Call of Duty

Wall Street is sending millions of dollars to lobbyists who make sure the money ends up in the right Washington pockets—those of the politicians who sit on committees that regulate the financial service industry. Much of the money is being used to delay and dilute the impact of the Dodd-Frank act, which adds new regulations. But a second, lesser-known battle is being waged to defeat attempts by the Labor Department and the SEC to create fiduciary standards and increased disclosure for stockbrokers. If your current advisor is already a financial fiduciary, this won’t affect you. But if you don’t know the fiduciary status of your advisor, this is a battle to which you should be paying attention.

The Fiduciary Advisor

Federal regulations are crystal clear: A financial fiduciary must do what is best for you at all times. Registered with the SEC or a state financial board, he or she is required by law to put your financial interests ahead of his or her own. Fiduciary is the highest ethical standard in the financial service industry.

The Silent Majority

A non-fiduciary advisor is a stockbroker, a seller of financial products who is not bound to prioritize your financial interests—he or she can instead recommend what is “suitable” for your economic situation, a much looser standard. According to industry estimates, some 80 to 85 percent of financial advisors are not fiduciaries. Yet non-fiduciary advisors are legally permitted to call themselves anything they want—financial planner, financial advisor, whatever. And non-fiduciaries have good reason to muddy the waters: According to a survey commissioned by my firm, 93 percent of investors don’t want non-fiduciaries investing their assets. Yet non-fiduciaries do not have any mandatory disclosure requirements. It’s up to you to ask the right questions.

The Fight Club

Before signing an agreement with a financial advisor, have your attorney review the document. He or she will likely remind you that any dispute with an advisor is required to be resolved by mandatory arbitration under the exclusive jurisdiction of FINRA, the Financial Industry Regulatory Authority. FINRA is a self-regulatory organization funded by Wall Street firms—which is to say, the people who arbitrate your gripe with Wall Street are also funded by Wall Street. Whether there’s a connection or not, FINRA’s own statistics show that 75 percent of such disputes are resolved in the advisor’s favor. But your odds improve significantly if your advisor is an acknowledged financial fiduciary.

The Cost of Free Advice

Why would Wall Street fight fiduciary standards that benefit clients? The industry argument is that wealthy clients subsidize “free” advice to everyone else—a curious argument, given the commissions non-fiduciaries typically charge for sales of financial products—and the fiduciary standard would force advisors to drop millions of small accounts. But the message is really this: If we can’t stick it to small investors, we don’t want ’em as clients.

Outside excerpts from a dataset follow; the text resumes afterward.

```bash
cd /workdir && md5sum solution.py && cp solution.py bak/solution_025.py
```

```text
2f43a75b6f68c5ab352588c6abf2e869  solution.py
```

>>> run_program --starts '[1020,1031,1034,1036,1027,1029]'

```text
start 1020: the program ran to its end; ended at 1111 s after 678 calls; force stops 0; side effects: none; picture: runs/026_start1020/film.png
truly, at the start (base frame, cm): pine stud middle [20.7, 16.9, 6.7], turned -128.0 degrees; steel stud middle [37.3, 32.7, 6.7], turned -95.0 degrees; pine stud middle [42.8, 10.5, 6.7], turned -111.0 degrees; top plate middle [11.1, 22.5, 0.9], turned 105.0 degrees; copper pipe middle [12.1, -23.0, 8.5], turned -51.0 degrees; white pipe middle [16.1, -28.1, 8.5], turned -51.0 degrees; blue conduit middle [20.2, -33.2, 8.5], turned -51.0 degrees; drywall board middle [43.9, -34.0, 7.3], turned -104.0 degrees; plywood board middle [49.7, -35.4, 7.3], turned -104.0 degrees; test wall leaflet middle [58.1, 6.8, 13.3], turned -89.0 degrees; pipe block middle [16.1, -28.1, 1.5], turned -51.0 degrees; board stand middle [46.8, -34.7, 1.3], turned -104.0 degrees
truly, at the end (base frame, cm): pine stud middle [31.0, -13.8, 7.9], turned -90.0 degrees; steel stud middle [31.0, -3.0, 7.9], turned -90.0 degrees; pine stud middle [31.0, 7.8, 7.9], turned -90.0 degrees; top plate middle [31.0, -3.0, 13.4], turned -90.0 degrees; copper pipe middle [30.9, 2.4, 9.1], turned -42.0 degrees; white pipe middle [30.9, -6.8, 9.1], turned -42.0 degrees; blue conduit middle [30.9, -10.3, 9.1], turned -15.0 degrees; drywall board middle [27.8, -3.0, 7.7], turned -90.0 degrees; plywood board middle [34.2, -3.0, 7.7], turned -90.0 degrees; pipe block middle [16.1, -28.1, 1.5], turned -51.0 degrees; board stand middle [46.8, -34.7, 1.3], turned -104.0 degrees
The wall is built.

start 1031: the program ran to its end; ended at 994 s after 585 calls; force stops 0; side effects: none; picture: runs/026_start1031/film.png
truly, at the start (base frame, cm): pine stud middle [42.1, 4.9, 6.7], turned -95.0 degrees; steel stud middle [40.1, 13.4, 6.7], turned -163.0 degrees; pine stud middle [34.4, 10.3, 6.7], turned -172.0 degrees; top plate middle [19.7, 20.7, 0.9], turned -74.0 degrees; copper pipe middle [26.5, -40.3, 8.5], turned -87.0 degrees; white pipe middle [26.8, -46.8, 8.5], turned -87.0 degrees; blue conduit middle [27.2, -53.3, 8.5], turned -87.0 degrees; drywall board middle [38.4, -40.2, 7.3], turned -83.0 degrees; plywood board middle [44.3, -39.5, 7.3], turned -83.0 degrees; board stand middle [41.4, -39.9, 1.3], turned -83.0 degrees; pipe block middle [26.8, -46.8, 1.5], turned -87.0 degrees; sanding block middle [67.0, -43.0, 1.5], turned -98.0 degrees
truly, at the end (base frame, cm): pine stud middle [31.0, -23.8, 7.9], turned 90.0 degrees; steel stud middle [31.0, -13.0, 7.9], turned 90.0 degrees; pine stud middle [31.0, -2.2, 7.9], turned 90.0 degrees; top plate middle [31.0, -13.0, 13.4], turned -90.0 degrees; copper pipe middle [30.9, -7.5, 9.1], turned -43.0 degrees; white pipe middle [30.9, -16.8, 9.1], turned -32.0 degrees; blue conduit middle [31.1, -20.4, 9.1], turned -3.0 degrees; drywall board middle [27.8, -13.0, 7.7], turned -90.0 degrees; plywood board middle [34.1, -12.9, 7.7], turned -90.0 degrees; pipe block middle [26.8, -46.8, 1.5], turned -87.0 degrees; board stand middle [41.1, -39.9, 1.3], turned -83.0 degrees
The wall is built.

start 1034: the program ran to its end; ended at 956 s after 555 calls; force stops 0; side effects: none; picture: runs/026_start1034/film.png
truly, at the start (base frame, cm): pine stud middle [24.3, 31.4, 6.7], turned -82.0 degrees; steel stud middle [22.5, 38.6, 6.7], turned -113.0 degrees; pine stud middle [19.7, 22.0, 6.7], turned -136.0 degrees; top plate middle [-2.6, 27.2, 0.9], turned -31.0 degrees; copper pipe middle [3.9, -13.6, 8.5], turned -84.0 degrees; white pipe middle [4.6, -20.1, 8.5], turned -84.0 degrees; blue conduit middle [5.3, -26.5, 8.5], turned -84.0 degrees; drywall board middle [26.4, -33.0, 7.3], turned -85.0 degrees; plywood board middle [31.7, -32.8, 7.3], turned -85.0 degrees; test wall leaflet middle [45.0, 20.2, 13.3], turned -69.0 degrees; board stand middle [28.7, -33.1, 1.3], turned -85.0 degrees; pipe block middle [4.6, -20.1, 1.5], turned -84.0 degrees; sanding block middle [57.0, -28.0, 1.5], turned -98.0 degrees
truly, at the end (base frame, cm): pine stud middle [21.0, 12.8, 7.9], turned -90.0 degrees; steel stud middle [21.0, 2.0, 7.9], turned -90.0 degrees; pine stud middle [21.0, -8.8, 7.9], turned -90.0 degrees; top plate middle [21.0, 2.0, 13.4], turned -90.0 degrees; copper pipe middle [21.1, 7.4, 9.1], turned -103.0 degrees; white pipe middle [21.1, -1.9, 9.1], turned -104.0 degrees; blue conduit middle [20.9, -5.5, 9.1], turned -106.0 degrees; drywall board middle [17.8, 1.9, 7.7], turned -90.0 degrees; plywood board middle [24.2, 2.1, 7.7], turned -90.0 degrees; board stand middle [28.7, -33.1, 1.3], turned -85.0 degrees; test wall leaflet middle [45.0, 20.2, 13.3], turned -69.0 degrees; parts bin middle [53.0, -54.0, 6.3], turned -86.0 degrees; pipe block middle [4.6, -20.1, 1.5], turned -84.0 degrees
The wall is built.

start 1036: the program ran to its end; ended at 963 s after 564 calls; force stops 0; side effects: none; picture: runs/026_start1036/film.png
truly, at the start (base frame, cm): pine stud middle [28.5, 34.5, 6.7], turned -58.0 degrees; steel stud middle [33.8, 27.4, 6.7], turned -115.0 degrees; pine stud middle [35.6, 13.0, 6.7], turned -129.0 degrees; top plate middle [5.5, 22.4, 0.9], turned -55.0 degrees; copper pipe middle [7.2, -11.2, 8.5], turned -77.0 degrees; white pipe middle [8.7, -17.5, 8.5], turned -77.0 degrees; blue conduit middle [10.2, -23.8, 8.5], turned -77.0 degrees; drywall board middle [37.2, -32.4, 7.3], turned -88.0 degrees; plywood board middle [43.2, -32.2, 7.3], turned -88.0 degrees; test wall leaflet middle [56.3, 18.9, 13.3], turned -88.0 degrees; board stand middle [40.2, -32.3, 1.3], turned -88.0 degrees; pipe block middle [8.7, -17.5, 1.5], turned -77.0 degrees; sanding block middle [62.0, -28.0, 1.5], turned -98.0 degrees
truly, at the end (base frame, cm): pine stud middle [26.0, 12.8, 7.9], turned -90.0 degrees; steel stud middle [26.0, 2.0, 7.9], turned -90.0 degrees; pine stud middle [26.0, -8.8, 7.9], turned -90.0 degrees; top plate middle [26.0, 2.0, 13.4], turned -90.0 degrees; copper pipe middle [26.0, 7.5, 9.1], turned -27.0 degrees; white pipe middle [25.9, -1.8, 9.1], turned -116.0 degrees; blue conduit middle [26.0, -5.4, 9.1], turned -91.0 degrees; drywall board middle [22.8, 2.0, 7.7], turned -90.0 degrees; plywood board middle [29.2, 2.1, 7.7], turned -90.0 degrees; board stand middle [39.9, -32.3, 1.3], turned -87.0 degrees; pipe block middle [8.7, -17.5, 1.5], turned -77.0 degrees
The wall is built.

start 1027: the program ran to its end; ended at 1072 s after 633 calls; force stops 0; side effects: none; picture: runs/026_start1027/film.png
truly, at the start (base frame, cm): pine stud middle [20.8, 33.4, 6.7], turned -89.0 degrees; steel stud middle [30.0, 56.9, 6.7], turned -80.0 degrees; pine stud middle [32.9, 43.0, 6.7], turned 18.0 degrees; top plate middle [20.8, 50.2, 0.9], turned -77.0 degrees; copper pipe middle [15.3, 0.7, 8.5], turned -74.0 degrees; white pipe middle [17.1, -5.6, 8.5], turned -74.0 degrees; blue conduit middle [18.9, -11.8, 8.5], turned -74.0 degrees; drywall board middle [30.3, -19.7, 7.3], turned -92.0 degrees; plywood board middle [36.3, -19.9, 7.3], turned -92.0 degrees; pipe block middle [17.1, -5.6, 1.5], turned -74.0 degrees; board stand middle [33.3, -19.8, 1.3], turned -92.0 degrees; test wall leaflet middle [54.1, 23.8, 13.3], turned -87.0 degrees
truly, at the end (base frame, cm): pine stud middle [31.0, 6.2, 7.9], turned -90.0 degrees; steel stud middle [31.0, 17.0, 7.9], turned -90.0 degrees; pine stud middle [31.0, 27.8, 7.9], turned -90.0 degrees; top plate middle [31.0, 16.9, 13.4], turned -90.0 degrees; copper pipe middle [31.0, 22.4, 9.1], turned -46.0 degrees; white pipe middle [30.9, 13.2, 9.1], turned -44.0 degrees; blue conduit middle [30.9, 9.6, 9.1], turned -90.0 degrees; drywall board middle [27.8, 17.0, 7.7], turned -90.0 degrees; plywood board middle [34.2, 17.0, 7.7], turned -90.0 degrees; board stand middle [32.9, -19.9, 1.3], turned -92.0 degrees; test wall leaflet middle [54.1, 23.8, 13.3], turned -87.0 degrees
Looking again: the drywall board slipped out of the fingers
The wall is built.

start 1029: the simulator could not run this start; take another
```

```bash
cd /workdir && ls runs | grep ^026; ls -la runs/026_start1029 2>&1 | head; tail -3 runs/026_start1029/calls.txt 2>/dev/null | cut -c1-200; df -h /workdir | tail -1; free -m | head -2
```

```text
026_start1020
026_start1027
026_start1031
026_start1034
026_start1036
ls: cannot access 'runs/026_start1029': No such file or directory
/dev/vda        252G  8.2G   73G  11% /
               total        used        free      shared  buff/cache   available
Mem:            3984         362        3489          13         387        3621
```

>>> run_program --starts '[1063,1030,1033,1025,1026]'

Of course, it’s not only small clients who get hurt by non-fiduciaries. I’ve seen plenty of wealthy investors who didn’t realize that their advisor was not a fiduciary and were stunned to discover that their advisor had no legal requirement to prioritize the client’s financial well-being over their own.

Defend Yourself

The influence of Wall Street seems too widespread, too focused and too well funded for investors to win on Capitol Hill. So you have to protect your own financial interests by asking the right questions. Require a potential financial advisor to acknowledge his or her fiduciary status in writing. If he or she cannot or will not do so, terminate the relationship and find one who will.